Agence Misna

AFRIQUE 5/6/2007 16.34
FORUM DES PEUPLES DANS LA CAPITALE MALIENNE DU COTON, ESPACE DE DIALOGUE


"Le Forum des peuples s'est ouvert sous un soleil cuisant et une température de 40 degrés alors que nous sommes censés être au début de la saison des pluies. Des banderoles ont été accrochées aux quatre coins de la ville où l'on respire un climat de fête". C'est ce que rapporte à la MISNA une source missionnaire locale contactée à Sikasso (370 km au sud de la capitale Bamako), où la 6ème édition du Forum des peuples (partie intégrante du Forum social mondial), rebaptisé le "sommet des pauvres", est en cours depuis hier soir et tiendra ses assises jusqu'à jeudi, parallèlement au G8 prévu du 6 au 8 juin à Heiligendamm (Allemagne).
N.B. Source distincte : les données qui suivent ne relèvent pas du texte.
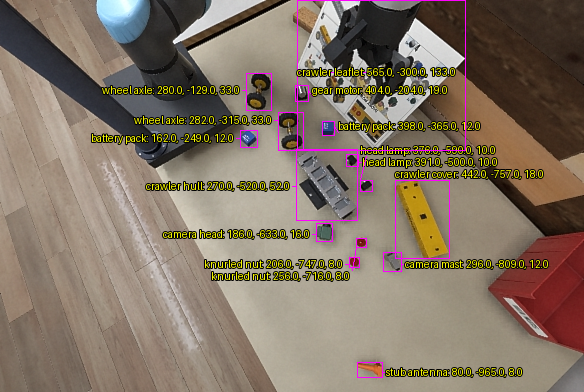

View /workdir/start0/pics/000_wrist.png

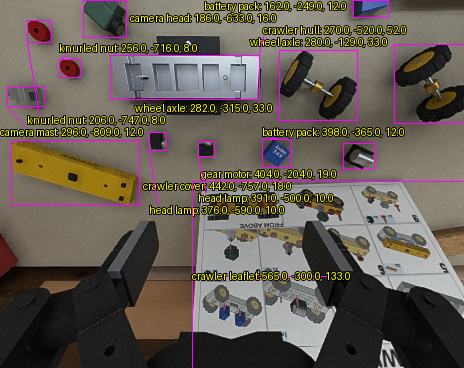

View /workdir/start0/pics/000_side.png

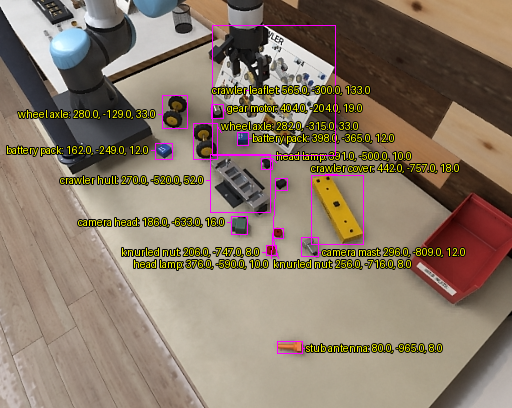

Le choix de Sikasso, surnommée au Mali la "cité verte", véritable grenier agricole du pays, et considérée la capitale du coton, "l'or blanc" de plusieurs pays africains, est hautement symbolique des rapports déséquilibrés entre le Sud et le Nord du monde. Sikasso recèle aussi d'importants gisements d'or, comme la mine de Kalana, et pèse lourd dans la balance commerciale du Mali. Malgré ces atouts de taille, la population locale vit une situation difficile et le tissu social est délabré. Il s'agit d'un malaise commun à nombre de pays du continent, conséquence de contraintes politiques dont les origines sont à rechercher dans les pratiques néo-libérales (subventions à l'exportation aux producteurs des pays industrialisés, fermeture des marchés du Nord, prix des matières premières sur les marchés mondiaux sujets aux fluctuations du cours du dollar) et dans l'exploitation des ressources africaines par des multinationales étrangères. Raison pour laquelle "nous devons rester très très mobilisés en vue du G8.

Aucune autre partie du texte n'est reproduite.